Parents and educators have, today, the challenge and the arduous task of raising children in a world overwhelmed with many problems and difficulties.


While conscious of their challenges, they need to recognise that it is within the power of the youth to contribute significantly to shaping the societies of the coming decades.


As the Universal House of Justice — the governing council of the Bahá’í international community — states: “The transformation which is to occur in the functioning of society will certainly depend to a great extent on the effectiveness of the preparations the youth make for the world they will inherit.”


An effective preparation involves acknowledgment and development of the immense potentialities of the youth.


This is only possible through adequate education and training.

According to the Bahá’í Writings: “This education, however, in order to be adequate and fruitful should be comprehensive in nature and should take into consideration not only the physical and the intellectual side of man but also his spiritual and ethical aspects.”


Such preparation involves acquiring spiritual qualities and useful qualifications, developing a high-minded outlook and upright character that will exert influence upon world developments and creation of a productive, progressive and peaceful future.


It involves effective guidance of the youth and their empowerment to override the needs of their lower nature in keeping with ethical requirements, to control and channel their natural drives and urges and to transform them into human perfections.


Likewise it involves acquisition of knowledge of the arts and sciences and learning a trade or a profession in order to earn their living, support their families and contribute towards the progress and advancement of arts and science.


It is, however, crucial that their intellectual and spiritual sides are equally developed.

In a world where youth are increasingly left without moral guidance, where the distinction between right and wrong is being lost, only the power of the Word of God can regenerate the spiritual senses.  
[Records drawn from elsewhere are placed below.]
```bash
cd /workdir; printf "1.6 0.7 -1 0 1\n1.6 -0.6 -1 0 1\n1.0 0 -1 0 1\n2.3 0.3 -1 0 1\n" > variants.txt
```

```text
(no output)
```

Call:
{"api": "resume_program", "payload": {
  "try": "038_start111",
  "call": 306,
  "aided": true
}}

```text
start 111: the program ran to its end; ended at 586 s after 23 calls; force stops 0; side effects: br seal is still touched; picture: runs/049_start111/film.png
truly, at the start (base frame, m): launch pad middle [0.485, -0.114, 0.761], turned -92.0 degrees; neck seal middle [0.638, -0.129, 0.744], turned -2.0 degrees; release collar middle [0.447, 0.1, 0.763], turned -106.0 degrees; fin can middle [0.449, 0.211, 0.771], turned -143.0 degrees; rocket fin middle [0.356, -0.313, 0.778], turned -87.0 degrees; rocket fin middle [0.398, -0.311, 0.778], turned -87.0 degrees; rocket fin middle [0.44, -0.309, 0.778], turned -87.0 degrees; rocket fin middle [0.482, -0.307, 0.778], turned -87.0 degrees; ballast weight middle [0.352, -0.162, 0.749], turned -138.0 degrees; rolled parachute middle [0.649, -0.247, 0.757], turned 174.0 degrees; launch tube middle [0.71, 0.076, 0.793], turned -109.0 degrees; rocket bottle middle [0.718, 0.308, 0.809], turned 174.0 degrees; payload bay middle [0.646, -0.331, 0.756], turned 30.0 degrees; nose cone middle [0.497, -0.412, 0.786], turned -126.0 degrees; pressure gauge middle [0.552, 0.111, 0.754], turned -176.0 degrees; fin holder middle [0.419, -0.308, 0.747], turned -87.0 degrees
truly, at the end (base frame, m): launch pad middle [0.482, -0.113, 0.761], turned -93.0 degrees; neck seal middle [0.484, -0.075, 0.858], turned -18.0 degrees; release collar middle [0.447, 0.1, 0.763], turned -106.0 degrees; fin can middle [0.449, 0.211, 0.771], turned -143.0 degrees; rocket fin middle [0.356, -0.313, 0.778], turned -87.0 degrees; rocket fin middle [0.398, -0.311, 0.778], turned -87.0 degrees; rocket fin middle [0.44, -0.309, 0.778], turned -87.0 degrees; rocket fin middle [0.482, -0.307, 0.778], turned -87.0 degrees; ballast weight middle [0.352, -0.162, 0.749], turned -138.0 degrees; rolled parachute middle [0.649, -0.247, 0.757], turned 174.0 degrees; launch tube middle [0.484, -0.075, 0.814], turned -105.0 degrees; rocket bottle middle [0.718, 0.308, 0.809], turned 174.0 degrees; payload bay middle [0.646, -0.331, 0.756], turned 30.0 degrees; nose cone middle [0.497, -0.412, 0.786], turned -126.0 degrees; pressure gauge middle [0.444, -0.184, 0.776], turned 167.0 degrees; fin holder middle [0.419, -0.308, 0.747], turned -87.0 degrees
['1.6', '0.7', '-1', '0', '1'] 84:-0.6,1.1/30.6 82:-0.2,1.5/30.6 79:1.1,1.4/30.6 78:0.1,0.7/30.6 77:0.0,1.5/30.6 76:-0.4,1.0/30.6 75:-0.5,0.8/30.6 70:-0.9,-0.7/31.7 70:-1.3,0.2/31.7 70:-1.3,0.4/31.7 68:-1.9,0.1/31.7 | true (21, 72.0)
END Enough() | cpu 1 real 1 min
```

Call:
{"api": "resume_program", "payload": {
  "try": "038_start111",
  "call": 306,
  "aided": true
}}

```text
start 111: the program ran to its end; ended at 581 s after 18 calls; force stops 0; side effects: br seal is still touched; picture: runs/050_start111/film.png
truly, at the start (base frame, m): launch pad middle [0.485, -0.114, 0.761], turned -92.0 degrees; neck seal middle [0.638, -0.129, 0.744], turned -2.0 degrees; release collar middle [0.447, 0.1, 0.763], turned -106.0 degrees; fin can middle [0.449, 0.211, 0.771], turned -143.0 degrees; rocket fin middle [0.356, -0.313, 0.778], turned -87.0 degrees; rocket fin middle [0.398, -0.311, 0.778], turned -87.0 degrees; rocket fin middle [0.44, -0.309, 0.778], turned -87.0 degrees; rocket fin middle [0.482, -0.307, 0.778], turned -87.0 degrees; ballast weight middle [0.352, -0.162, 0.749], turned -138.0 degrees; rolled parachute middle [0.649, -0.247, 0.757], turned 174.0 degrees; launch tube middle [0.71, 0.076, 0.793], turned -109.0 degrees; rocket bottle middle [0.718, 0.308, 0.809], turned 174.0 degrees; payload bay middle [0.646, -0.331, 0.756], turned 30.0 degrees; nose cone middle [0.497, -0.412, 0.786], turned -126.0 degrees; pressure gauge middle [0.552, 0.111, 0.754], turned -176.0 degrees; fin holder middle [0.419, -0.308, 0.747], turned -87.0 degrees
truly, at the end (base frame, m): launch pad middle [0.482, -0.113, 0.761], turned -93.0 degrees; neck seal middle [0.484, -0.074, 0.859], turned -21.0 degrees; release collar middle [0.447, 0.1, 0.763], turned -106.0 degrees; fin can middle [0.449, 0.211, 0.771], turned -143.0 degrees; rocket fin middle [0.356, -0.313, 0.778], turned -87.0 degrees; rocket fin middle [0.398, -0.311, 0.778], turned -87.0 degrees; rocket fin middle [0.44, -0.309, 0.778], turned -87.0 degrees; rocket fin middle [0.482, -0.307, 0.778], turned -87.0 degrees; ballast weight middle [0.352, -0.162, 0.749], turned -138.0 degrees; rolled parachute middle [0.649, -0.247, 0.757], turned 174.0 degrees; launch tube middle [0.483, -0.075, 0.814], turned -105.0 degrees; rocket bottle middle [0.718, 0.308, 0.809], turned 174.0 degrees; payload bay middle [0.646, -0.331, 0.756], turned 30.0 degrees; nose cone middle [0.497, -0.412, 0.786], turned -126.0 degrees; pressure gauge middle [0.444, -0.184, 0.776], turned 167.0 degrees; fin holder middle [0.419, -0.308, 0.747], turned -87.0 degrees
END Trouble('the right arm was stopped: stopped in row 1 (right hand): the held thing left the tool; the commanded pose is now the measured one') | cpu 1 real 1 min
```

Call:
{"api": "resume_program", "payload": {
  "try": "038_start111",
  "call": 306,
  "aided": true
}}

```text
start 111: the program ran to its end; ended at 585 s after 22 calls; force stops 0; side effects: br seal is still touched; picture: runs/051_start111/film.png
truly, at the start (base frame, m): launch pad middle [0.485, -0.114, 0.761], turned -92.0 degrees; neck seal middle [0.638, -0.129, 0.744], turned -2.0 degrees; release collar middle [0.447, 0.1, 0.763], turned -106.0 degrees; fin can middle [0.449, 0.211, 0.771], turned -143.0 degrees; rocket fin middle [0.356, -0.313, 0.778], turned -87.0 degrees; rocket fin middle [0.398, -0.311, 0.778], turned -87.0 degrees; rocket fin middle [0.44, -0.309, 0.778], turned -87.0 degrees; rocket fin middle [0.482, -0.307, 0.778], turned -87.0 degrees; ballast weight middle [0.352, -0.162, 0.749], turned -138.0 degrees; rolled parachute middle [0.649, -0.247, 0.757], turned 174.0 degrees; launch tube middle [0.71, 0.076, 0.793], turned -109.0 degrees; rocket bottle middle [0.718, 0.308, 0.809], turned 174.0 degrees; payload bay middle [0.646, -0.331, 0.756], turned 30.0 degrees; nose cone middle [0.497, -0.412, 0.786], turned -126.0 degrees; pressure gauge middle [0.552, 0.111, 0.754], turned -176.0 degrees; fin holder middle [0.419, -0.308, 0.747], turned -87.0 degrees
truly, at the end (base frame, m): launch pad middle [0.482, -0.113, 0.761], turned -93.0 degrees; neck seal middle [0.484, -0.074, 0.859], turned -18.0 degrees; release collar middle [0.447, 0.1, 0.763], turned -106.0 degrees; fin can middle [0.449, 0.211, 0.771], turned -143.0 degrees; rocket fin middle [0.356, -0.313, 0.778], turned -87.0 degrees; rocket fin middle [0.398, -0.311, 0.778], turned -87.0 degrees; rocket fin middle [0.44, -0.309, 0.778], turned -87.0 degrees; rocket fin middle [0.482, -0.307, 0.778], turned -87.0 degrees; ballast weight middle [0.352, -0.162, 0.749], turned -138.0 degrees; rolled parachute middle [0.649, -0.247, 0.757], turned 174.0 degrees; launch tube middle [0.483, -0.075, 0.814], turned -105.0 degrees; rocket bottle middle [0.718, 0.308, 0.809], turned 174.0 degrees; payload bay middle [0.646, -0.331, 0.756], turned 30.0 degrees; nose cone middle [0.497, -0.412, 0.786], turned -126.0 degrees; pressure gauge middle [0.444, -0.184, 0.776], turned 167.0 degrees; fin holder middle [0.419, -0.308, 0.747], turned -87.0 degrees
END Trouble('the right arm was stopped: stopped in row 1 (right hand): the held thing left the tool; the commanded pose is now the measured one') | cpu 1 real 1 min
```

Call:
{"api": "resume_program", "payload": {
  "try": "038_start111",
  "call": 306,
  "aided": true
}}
The Word of God, as the Bahá’í Writings say, illumines the realm of thought and morals.

An effective education and guidance should prepare the youth to act in the long-term interests of humanity as a whole.


Such education and preparation involves instilling in them the awareness of the fundamental oneness of mankind and a sense of world citizenship.


Enhancing capacity requires conversing with the youth and also listening to their opinions.

It involves guiding them to analyse the constructive and destructive forces operating in society and recognise the influence these forces have on their thoughts and actions.


Independent investigation of reality, whether scientific or religious, leads to individual conviction, rather than imitating others, and will help the youth to free themselves from prejudices and preconceptions.  


In addition, in the Bahá’í view, adequate youth programmes should combine science and religion, belief and reason, in order to free the youth from religious fanaticism and superstitions.

Placing emphasis on learning to think, rather than following adults out of fear, to reflect and reason, rather than to imitate, will motivate them to apply the spiritual laws with understanding and conviction.

It is also important that youth are guided to express their God-given talents and capacities in service to humanity.


The new paradigm advanced by the Bahá’í Faith focuses on empowering youth to become agents of constructive social change in their communities.

It is through service to others that one can bring social transformation and change one’s life from predominantly self-interest to one of sharing and caring for others.

Education in service of community is essential for transformation of the individual and community life and to enhance the capacity of youth “to carry forward an ever advancing civilisation”.

“The future of today’s society will depend to a great extent on the manner in which educational programmes and methods are designed to release the latent potential of youth and prepare them for the world they will inherit.”


Parents and educators have the responsibility and the privilege to assist the youth to adopt lofty aims, be inspired by noble thoughts and develop qualities and abilities that will enhance their lives and prepare them for serving humanity and creating a better world.